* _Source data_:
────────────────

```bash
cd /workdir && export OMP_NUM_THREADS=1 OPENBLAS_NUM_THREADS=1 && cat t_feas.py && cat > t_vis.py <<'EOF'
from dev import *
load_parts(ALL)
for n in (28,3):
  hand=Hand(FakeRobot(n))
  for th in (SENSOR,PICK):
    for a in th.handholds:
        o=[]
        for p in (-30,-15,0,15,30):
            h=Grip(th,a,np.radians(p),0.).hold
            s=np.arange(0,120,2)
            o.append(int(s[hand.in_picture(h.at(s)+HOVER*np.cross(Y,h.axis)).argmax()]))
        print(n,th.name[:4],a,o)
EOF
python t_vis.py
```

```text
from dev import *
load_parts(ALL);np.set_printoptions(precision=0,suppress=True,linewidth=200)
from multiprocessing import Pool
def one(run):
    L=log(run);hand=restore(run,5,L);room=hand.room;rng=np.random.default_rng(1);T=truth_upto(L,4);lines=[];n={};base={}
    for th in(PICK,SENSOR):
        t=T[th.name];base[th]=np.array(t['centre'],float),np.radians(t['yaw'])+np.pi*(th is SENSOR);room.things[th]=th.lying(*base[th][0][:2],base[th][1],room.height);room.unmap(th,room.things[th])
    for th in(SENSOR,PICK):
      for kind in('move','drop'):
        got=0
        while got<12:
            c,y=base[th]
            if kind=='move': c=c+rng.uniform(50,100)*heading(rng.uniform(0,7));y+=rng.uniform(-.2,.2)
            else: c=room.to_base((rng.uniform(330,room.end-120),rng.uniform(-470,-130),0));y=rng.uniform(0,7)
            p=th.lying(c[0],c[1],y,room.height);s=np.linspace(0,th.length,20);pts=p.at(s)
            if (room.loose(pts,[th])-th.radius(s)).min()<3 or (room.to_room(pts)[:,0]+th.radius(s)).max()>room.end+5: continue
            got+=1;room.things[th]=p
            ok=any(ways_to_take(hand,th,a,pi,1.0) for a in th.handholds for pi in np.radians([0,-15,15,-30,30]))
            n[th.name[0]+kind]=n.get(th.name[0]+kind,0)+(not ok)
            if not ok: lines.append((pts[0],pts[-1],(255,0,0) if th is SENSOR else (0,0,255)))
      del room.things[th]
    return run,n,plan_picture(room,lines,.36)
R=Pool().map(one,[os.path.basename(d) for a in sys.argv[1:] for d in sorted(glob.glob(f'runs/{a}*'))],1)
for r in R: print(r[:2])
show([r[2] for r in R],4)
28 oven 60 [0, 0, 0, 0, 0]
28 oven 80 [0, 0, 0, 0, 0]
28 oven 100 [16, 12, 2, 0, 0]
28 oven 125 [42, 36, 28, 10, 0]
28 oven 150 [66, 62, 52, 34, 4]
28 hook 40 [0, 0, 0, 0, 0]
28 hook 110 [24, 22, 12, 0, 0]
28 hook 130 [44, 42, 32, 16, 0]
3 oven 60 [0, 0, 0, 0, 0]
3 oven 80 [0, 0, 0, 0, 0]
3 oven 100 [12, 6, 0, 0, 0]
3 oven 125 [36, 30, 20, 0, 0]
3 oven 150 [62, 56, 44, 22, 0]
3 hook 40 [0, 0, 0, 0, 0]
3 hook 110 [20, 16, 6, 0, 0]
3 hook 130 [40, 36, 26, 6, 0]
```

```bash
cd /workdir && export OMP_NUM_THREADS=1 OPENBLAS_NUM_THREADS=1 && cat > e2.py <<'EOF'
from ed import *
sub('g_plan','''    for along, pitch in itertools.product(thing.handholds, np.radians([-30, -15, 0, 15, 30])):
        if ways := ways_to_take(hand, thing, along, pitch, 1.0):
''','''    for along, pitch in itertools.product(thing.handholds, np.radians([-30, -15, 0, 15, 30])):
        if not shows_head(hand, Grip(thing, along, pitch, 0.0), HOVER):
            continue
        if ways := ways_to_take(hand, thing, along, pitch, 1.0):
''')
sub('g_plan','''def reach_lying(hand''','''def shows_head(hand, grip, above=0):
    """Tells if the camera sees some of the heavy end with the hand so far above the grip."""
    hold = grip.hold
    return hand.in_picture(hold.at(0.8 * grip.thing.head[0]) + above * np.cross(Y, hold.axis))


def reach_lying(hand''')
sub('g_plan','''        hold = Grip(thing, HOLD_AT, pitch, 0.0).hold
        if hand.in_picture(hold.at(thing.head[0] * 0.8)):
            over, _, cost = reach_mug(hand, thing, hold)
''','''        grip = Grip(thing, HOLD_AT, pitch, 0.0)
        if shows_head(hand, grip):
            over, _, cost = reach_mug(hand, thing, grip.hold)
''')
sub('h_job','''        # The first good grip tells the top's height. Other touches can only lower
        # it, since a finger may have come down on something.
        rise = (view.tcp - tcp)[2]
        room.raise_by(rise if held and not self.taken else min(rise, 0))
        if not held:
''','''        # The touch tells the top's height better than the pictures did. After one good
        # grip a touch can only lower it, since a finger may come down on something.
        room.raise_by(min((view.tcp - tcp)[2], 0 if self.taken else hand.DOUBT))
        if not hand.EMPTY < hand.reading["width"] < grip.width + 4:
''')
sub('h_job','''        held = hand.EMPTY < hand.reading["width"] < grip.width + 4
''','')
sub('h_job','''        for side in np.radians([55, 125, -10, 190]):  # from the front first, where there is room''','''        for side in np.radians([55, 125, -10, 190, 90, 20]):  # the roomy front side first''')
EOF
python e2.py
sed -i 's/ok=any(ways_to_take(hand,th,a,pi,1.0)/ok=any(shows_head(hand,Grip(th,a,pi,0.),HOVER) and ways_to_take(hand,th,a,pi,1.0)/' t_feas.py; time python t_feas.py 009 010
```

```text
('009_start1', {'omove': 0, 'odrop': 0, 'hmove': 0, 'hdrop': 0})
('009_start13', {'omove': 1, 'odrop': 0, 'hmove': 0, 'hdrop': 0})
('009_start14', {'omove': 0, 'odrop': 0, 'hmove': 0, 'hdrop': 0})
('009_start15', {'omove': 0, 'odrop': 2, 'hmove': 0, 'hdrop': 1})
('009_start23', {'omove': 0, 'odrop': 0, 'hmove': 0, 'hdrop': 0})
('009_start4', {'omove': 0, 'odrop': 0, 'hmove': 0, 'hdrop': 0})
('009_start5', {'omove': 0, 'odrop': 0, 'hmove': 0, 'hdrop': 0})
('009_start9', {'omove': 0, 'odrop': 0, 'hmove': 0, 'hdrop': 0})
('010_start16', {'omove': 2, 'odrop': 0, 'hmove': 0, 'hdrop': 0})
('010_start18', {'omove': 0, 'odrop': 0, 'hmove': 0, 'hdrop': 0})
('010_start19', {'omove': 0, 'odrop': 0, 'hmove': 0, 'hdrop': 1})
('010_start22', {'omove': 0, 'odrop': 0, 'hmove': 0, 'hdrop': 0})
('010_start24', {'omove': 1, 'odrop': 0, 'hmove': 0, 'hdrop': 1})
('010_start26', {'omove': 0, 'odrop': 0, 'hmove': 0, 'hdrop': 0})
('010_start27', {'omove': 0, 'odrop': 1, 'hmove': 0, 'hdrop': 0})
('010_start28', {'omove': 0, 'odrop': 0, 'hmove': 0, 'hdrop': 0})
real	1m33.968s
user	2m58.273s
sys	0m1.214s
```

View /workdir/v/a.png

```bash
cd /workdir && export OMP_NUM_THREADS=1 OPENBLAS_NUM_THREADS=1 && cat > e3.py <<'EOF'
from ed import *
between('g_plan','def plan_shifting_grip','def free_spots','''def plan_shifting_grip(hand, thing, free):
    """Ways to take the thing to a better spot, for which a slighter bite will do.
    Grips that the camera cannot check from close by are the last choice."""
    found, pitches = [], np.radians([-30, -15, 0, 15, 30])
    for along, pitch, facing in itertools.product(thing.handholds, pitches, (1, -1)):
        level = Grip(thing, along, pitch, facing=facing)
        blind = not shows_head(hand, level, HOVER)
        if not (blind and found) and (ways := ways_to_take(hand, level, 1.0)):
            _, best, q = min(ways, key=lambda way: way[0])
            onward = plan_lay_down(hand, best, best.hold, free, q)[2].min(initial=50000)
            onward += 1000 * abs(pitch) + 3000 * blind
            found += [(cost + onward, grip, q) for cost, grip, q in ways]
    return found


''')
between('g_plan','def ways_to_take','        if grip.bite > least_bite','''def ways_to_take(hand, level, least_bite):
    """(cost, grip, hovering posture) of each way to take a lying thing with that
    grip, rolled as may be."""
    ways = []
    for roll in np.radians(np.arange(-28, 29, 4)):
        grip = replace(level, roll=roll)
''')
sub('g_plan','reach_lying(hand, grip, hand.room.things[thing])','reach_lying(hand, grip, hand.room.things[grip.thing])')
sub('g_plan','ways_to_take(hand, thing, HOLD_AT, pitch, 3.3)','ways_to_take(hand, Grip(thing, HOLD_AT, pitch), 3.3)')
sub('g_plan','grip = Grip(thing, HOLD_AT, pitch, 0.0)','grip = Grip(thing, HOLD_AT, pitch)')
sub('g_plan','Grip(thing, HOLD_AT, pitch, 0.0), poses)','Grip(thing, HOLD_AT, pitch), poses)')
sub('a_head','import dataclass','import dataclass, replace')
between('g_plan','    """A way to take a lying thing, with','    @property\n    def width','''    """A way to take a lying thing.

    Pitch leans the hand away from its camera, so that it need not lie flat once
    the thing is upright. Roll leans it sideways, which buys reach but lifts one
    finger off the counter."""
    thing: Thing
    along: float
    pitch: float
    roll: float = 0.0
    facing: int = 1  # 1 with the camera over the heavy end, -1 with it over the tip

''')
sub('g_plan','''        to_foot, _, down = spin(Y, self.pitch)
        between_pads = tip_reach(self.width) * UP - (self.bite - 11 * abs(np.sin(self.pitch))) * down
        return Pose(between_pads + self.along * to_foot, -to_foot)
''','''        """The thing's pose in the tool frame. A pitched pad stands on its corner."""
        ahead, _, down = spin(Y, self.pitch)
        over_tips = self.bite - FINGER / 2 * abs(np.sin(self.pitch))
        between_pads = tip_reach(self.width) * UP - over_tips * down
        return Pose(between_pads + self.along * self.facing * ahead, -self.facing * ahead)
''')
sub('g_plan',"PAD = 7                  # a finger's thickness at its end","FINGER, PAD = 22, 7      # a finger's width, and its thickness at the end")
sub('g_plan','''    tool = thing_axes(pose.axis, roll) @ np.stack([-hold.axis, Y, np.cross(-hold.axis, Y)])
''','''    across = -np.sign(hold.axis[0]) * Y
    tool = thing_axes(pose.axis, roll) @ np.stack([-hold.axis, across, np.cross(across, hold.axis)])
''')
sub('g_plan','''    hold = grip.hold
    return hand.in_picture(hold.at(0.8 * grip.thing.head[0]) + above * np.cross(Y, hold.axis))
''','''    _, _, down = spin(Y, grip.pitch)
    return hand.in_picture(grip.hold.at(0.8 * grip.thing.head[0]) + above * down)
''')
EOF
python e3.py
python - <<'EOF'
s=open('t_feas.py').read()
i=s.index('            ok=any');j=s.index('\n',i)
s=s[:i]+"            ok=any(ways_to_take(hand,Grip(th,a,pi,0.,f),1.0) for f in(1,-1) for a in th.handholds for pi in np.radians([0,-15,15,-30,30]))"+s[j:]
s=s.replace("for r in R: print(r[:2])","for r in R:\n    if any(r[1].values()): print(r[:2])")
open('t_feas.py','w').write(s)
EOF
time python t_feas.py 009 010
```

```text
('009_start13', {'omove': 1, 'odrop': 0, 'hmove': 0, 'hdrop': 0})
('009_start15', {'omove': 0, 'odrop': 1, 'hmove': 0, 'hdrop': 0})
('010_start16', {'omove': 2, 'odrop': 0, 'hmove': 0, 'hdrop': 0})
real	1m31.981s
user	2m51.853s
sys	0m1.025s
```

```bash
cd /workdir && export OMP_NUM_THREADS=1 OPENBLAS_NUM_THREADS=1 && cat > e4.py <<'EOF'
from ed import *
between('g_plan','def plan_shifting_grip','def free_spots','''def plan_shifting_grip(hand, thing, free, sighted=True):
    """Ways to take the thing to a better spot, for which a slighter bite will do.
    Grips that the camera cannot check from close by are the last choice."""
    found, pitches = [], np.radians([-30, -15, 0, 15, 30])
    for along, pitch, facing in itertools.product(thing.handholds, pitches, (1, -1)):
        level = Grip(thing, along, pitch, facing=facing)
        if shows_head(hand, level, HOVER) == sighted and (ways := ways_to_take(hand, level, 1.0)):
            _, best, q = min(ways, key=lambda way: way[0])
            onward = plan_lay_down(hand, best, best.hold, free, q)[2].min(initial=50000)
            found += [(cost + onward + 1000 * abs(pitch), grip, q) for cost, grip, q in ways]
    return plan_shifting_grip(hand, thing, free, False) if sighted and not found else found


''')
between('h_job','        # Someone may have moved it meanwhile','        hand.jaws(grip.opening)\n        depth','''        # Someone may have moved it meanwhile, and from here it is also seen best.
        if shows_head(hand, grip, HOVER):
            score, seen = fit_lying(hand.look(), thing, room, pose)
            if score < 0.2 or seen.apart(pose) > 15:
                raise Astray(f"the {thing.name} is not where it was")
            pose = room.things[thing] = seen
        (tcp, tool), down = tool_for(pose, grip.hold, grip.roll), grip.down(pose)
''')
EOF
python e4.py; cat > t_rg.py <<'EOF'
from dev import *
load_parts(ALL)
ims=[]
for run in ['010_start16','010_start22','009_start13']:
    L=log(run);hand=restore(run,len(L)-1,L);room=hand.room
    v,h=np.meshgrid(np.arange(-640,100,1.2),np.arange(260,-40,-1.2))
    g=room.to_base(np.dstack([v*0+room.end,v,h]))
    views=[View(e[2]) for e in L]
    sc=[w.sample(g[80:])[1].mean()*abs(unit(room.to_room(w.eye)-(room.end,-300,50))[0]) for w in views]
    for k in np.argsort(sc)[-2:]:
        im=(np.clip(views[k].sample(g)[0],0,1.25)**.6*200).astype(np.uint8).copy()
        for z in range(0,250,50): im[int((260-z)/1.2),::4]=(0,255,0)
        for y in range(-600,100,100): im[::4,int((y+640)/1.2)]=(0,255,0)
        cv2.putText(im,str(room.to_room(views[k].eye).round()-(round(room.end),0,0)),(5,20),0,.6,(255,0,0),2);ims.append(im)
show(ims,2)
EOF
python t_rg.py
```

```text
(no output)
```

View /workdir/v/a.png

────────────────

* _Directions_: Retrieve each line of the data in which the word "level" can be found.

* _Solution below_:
        level = Grip(thing, along, pitch, facing=facing)
        blind = not shows_head(hand, level, HOVER)
        if not (blind and found) and (ways := ways_to_take(hand, level, 1.0)):
between('g_plan','def ways_to_take','        if grip.bite > least_bite','''def ways_to_take(hand, level, least_bite):
        grip = replace(level, roll=roll)
        level = Grip(thing, along, pitch, facing=facing)
        if shows_head(hand, level, HOVER) == sighted and (ways := ways_to_take(hand, level, 1.0)):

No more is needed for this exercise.